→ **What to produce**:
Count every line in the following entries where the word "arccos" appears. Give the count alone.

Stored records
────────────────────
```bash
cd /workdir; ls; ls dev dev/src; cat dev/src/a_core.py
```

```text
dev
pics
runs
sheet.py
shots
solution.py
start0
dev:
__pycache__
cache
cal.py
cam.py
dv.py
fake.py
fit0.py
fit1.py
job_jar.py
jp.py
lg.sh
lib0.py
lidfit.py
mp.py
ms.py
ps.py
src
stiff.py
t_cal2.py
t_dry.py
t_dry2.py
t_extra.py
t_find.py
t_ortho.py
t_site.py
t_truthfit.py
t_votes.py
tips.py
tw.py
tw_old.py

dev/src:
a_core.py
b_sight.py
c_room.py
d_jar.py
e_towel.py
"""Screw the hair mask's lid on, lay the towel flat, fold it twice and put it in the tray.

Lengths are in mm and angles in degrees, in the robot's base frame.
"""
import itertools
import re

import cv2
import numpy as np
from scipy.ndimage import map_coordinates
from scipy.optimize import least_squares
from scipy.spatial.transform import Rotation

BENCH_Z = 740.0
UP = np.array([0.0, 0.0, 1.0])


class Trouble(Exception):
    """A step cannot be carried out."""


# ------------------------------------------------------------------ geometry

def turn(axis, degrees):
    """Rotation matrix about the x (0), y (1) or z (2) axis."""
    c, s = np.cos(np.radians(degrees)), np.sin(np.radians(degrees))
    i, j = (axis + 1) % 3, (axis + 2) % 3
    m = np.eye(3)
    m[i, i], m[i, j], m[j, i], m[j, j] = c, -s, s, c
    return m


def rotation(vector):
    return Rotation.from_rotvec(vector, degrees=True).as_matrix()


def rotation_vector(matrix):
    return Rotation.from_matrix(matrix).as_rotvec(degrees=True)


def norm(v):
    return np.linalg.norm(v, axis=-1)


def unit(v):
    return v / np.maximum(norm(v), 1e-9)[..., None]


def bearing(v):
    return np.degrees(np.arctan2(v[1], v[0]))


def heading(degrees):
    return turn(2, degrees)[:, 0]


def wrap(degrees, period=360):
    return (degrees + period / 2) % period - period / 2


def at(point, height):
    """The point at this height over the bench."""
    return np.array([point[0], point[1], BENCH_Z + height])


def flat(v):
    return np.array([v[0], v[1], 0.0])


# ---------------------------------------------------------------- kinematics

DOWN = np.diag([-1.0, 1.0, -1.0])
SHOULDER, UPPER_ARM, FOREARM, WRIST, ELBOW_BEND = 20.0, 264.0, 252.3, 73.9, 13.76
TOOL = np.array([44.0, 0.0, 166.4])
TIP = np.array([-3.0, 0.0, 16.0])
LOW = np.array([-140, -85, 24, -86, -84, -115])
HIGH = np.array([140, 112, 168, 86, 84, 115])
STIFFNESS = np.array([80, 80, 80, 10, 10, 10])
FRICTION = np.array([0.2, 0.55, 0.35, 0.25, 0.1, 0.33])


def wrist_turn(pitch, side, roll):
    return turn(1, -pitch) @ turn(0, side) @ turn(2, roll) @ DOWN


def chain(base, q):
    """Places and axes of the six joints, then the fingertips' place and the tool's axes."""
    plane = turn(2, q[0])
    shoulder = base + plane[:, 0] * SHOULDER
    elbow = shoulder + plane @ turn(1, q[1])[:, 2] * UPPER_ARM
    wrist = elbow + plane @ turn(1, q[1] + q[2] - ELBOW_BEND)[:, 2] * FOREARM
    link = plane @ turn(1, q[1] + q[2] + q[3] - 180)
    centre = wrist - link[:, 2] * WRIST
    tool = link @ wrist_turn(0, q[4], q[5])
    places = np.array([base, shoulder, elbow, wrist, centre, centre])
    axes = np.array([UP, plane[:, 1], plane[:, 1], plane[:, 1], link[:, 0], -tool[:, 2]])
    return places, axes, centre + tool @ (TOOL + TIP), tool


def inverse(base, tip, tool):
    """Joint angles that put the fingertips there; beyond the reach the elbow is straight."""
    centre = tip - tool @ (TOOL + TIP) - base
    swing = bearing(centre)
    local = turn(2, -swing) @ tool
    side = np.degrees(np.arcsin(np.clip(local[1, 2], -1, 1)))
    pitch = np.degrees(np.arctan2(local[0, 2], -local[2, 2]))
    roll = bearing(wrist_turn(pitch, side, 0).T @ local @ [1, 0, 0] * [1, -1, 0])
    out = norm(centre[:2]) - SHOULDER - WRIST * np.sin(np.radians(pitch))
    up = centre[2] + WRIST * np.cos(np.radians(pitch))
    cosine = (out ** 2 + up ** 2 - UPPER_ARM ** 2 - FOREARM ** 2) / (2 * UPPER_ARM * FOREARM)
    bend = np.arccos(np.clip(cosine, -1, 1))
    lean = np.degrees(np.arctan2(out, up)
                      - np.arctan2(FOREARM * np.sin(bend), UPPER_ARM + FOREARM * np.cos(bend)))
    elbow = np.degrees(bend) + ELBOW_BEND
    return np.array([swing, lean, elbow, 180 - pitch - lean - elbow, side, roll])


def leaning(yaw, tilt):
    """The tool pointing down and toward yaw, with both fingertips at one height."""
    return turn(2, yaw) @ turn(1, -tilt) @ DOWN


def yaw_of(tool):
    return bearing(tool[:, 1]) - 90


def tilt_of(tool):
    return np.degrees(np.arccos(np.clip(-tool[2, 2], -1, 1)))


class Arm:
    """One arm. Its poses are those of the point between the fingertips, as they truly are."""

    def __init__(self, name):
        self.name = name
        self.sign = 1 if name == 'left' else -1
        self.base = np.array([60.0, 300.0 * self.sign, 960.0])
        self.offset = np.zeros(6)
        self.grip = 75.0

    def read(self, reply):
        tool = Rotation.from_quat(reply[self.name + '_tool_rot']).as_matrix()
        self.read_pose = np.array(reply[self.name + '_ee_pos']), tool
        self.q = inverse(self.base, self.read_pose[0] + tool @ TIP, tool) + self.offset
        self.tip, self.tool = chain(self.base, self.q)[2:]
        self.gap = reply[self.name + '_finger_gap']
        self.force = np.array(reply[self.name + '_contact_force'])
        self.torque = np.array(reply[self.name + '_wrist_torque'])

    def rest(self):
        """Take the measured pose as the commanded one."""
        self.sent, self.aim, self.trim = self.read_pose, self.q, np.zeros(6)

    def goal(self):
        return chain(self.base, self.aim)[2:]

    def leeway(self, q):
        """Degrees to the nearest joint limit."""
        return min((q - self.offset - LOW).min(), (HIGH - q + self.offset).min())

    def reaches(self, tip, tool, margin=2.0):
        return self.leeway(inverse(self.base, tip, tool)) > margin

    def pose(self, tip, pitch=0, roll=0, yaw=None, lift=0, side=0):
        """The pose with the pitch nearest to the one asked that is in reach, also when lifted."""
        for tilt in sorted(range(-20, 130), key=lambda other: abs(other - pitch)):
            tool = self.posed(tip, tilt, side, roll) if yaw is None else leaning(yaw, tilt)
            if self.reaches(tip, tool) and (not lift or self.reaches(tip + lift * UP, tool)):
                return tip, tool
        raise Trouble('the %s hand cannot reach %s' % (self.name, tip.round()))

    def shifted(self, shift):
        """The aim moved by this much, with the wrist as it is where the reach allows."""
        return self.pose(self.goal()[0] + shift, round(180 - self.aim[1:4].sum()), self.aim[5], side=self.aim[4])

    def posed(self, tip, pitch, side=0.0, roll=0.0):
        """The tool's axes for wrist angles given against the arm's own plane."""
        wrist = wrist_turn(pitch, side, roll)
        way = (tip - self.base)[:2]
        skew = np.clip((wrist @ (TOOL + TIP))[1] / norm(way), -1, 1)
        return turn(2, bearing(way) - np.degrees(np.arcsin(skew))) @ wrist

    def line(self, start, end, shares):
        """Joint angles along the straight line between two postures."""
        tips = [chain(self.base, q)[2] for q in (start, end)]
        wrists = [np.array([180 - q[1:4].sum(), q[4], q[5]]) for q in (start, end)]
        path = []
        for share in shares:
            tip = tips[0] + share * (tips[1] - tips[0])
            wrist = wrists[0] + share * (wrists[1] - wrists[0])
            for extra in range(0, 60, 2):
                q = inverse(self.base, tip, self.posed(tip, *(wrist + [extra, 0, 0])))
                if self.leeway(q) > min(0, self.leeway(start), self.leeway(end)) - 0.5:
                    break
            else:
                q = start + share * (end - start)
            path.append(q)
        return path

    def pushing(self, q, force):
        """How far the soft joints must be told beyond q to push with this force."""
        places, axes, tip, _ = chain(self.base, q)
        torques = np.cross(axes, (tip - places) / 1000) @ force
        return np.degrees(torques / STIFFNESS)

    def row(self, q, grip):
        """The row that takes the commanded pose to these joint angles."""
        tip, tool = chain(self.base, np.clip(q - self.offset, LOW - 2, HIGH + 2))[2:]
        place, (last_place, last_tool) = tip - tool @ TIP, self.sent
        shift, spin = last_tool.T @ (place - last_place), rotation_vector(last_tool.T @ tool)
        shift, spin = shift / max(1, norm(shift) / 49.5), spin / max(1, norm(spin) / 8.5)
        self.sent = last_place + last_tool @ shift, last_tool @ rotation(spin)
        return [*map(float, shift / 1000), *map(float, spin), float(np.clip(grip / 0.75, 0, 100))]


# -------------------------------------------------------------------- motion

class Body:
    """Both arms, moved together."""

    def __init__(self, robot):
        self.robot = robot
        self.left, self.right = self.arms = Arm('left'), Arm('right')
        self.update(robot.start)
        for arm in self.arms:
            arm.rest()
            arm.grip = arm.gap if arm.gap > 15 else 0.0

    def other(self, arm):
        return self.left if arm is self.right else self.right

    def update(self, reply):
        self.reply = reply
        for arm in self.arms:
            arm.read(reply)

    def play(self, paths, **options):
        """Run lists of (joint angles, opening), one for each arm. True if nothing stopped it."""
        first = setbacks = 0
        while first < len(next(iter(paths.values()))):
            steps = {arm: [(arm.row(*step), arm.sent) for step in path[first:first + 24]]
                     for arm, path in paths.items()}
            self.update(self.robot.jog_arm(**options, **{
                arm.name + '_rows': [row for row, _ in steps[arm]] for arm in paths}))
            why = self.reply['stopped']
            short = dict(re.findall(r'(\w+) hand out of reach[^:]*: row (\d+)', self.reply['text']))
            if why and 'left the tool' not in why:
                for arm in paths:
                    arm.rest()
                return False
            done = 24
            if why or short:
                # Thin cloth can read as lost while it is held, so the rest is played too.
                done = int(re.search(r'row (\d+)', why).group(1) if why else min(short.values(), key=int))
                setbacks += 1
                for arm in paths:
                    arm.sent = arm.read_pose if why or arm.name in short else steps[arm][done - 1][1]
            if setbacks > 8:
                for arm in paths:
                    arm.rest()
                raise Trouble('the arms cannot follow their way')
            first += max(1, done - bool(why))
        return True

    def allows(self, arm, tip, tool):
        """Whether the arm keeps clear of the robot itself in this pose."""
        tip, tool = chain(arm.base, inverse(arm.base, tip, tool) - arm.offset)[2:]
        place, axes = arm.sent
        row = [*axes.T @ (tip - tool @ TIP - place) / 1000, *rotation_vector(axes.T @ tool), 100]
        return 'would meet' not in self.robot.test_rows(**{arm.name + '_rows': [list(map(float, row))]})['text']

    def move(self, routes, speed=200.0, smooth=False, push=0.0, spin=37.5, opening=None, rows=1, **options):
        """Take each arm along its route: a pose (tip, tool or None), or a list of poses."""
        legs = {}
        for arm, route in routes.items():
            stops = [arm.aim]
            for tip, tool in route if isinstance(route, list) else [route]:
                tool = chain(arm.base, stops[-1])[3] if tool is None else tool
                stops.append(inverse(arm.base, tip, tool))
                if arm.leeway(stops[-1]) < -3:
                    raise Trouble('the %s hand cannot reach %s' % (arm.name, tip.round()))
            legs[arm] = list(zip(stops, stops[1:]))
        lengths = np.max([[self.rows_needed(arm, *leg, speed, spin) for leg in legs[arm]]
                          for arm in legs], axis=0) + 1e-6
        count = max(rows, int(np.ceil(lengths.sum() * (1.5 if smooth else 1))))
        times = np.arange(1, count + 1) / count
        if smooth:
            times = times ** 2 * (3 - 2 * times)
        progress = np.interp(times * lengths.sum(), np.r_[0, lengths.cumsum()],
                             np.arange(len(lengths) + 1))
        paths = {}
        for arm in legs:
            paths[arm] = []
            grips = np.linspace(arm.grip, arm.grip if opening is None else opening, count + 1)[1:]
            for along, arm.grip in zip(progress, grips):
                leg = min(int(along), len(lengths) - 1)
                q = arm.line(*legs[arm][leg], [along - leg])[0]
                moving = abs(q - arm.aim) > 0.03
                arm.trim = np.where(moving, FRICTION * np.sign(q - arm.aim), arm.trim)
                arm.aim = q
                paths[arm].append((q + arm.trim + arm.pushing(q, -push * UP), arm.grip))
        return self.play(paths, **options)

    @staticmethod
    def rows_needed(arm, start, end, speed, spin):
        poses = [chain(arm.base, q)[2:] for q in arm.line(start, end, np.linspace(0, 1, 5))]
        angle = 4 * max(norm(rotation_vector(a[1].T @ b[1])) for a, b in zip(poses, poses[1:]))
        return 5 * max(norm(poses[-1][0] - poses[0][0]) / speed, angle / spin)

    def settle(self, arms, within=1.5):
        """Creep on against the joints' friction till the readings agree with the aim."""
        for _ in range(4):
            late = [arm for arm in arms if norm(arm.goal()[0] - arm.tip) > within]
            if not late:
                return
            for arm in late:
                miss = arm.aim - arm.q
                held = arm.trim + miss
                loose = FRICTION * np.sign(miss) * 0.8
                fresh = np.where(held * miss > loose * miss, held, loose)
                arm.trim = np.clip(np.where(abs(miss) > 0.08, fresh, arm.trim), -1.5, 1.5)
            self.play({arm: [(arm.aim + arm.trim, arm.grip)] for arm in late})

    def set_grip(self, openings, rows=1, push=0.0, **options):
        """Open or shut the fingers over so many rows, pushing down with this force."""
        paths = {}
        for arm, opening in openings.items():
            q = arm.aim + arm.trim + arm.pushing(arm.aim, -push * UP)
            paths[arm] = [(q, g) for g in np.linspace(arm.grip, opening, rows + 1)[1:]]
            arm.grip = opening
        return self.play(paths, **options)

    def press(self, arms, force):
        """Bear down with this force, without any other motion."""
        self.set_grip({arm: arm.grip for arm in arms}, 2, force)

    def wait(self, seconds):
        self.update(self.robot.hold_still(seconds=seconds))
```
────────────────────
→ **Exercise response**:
2